Leaked data reveals Israeli govt campaign to remove pro-Palestine posts on Meta

Meta’s Takedowns and Alleged Bias

  • Commenters focus on Meta’s reported 94% compliance with Israeli takedown requests and ~90k removed posts, often within seconds and without human review.
  • The linked Human Rights Watch report is repeatedly cited: in its sample, almost all removed items were described as peaceful pro‑Palestine content; critics note this is a non‑random sample and may be biased.
  • Examples mentioned include posts with Gaza casualty images, Palestinian flags, or criticism of civilian killings removed under “nudity”, “violence”, or “harassment” rules, while calls to “flatten Gaza” reportedly stayed up.
  • Some argue the underlying standard (no praise/incitement of terrorism) is legitimate; others stress selective enforcement against one side is the core problem.

Sources, Credibility, and Burden of Proof

  • One thread attacks HRW’s credibility via Gulf funding and past ethical lapses; others call this whataboutism and “dog whistle” politics.
  • A recurring argument: those with the logs (Meta, Israeli authorities) could release redacted examples to rebut the allegations; their opacity is taken by some as circumstantial evidence.
  • Dispute over burden of proof: some say accusers must show wrongful takedowns; others respond that when content is erased and no appeal exists, the bar should instead be high for censors.

Experiences of Suppression

  • Several users report pro‑Palestinian posts or organizing in majority‑Muslim countries being throttled or flagged, even when non‑violent.
  • People describe self‑censoring with asterisks for “Palestine/Israel/Gaza/Jews” in local Facebook groups to avoid group bans.
  • Long‑time activists claim they’ve known about algorithmic and policy bias for years; the leak is seen as external confirmation.

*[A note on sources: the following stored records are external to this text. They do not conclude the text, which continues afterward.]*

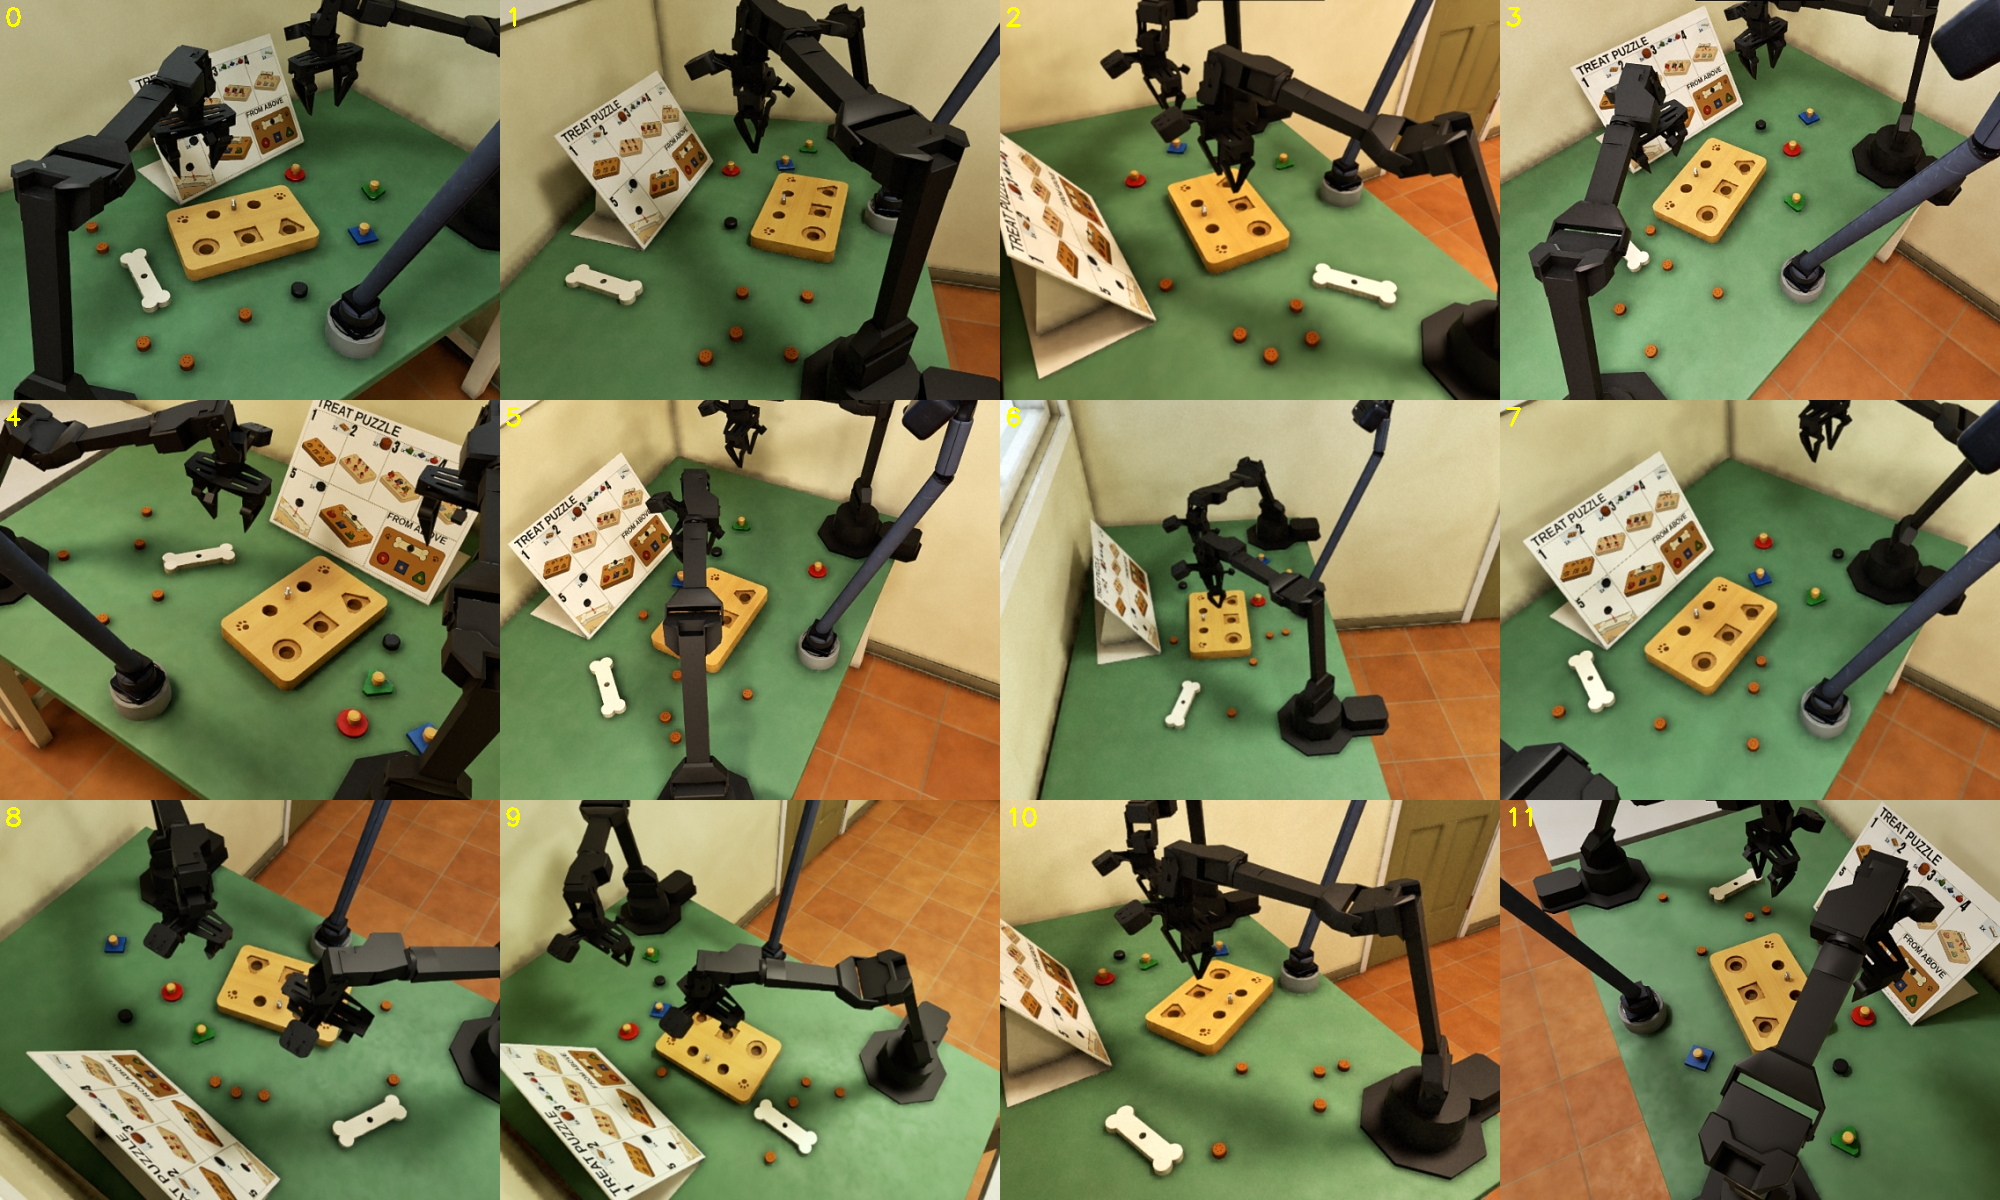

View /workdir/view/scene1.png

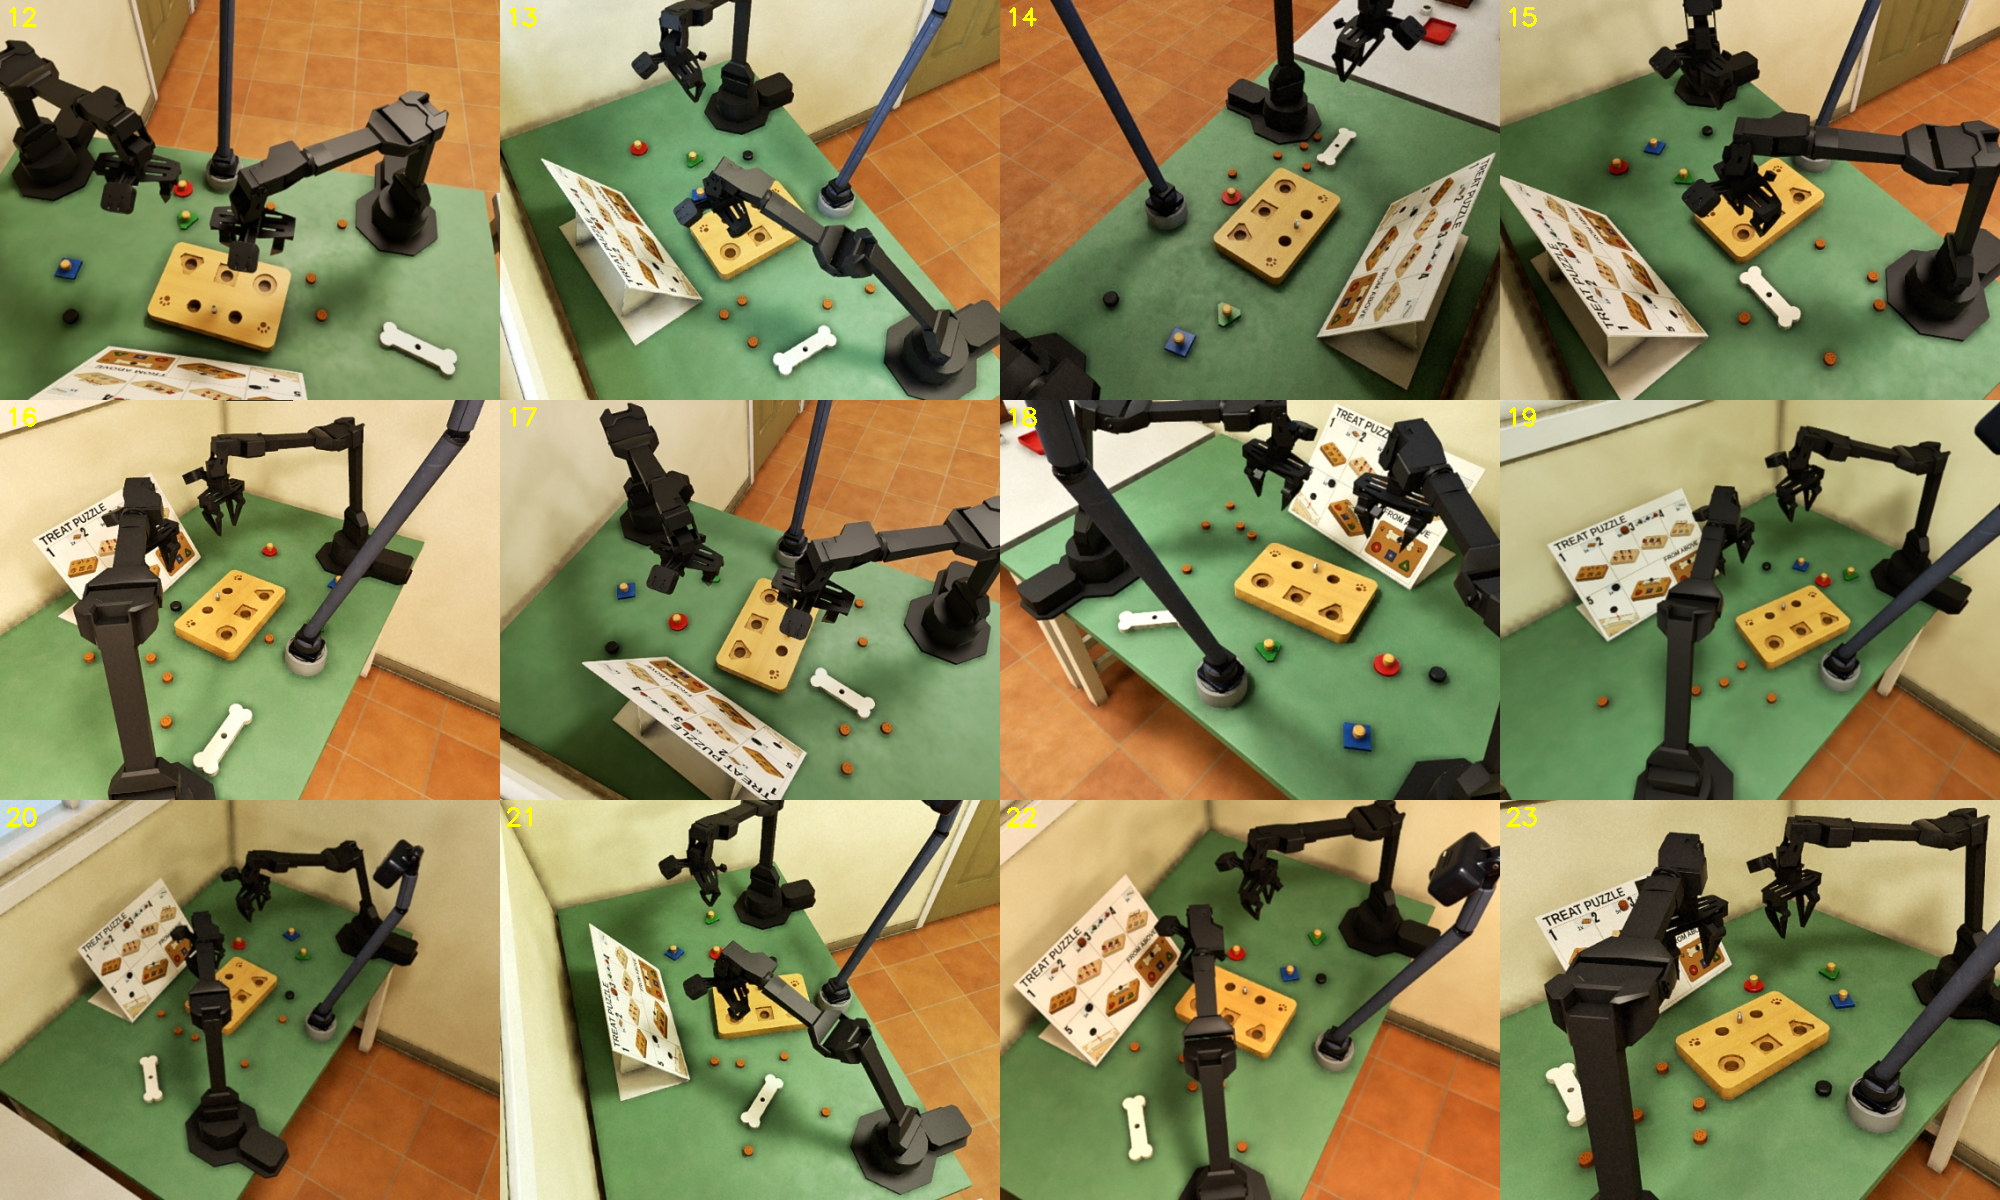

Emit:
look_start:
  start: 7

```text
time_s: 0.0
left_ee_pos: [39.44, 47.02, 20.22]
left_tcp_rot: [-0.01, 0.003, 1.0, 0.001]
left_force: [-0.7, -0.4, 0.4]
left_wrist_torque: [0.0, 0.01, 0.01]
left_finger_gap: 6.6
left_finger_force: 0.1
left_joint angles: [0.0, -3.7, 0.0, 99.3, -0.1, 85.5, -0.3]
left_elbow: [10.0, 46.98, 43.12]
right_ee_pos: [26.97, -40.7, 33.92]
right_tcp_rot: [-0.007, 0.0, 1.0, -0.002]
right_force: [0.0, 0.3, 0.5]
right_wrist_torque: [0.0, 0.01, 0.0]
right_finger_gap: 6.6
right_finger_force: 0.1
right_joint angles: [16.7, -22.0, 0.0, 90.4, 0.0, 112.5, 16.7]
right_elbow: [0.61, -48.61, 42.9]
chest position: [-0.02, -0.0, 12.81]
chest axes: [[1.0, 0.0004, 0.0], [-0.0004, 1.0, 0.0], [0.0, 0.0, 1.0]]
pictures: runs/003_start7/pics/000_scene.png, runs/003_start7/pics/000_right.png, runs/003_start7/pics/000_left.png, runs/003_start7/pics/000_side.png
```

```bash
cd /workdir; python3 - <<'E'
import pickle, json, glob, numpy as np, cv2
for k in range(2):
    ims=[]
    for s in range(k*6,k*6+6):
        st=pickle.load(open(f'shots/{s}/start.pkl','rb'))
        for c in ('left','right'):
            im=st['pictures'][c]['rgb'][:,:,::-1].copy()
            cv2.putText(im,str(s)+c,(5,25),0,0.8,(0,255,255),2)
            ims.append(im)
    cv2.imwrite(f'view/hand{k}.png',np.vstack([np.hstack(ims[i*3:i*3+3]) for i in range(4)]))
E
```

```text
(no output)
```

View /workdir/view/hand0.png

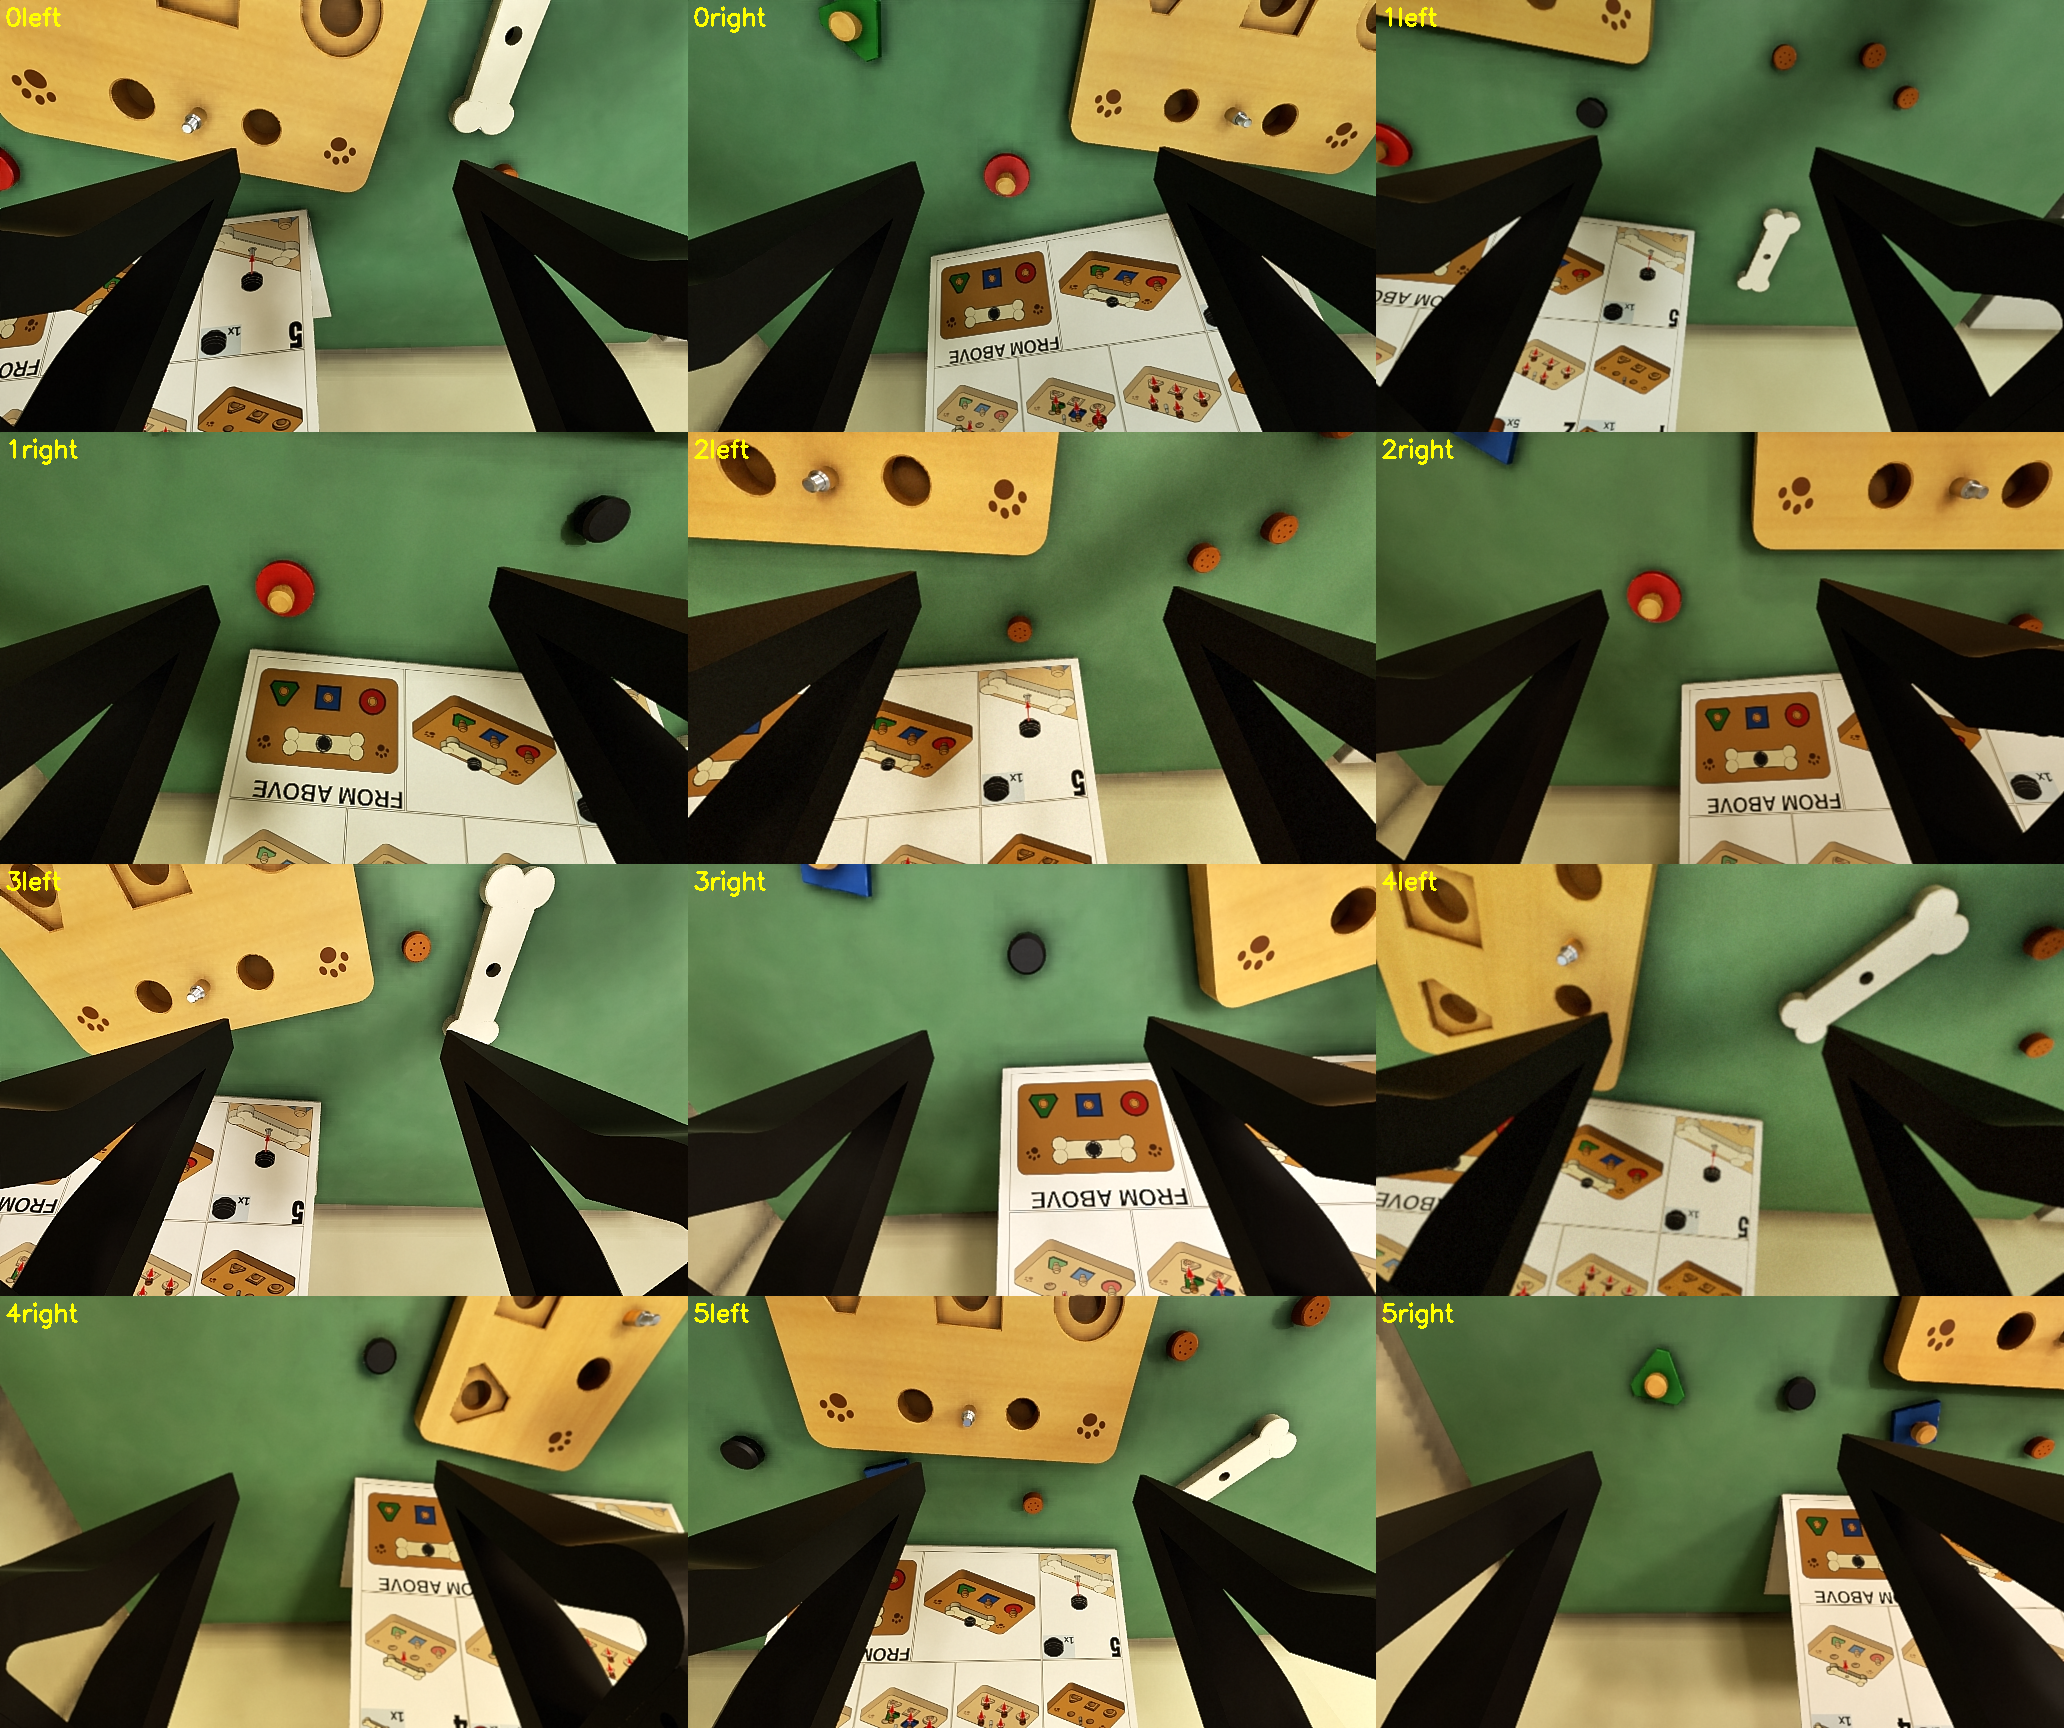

Comparisons to Other Regimes and US Trends

  • Extended debate compares Western “platform censorship” to Russian/Chinese criminalization of speech.
  • Some insist the key difference is still the absence (for now) of prison for social media posts; others point to student deportations, visa denials, and a controversial US deportation case as evidence of democratic backsliding.
  • There is disagreement over whether this is “already fascism” or still a qualitatively different system with functioning courts and press.

TikTok, Other Platforms, and Information Control

  • Commenters highlight the irony that US politicians cited TikTok’s pro‑Palestine skew as a national‑security concern while Meta was systematically removing similar content.
  • Some see the TikTok ownership fight as largely about bringing another major attention pipeline under US/ally influence, rather than purely about China.

HN Meta: Titles, Ranking, and Moderation

  • Users question an HN title edit that temporarily downplayed “Israeli” in the headline; moderator explains it was an attempt to reduce flamebait, later reversed after pushback.
  • The mechanics of HN ranking (flags, manual adjustments, “significant new information” exceptions) are discussed as an example of soft, but explicit, curation.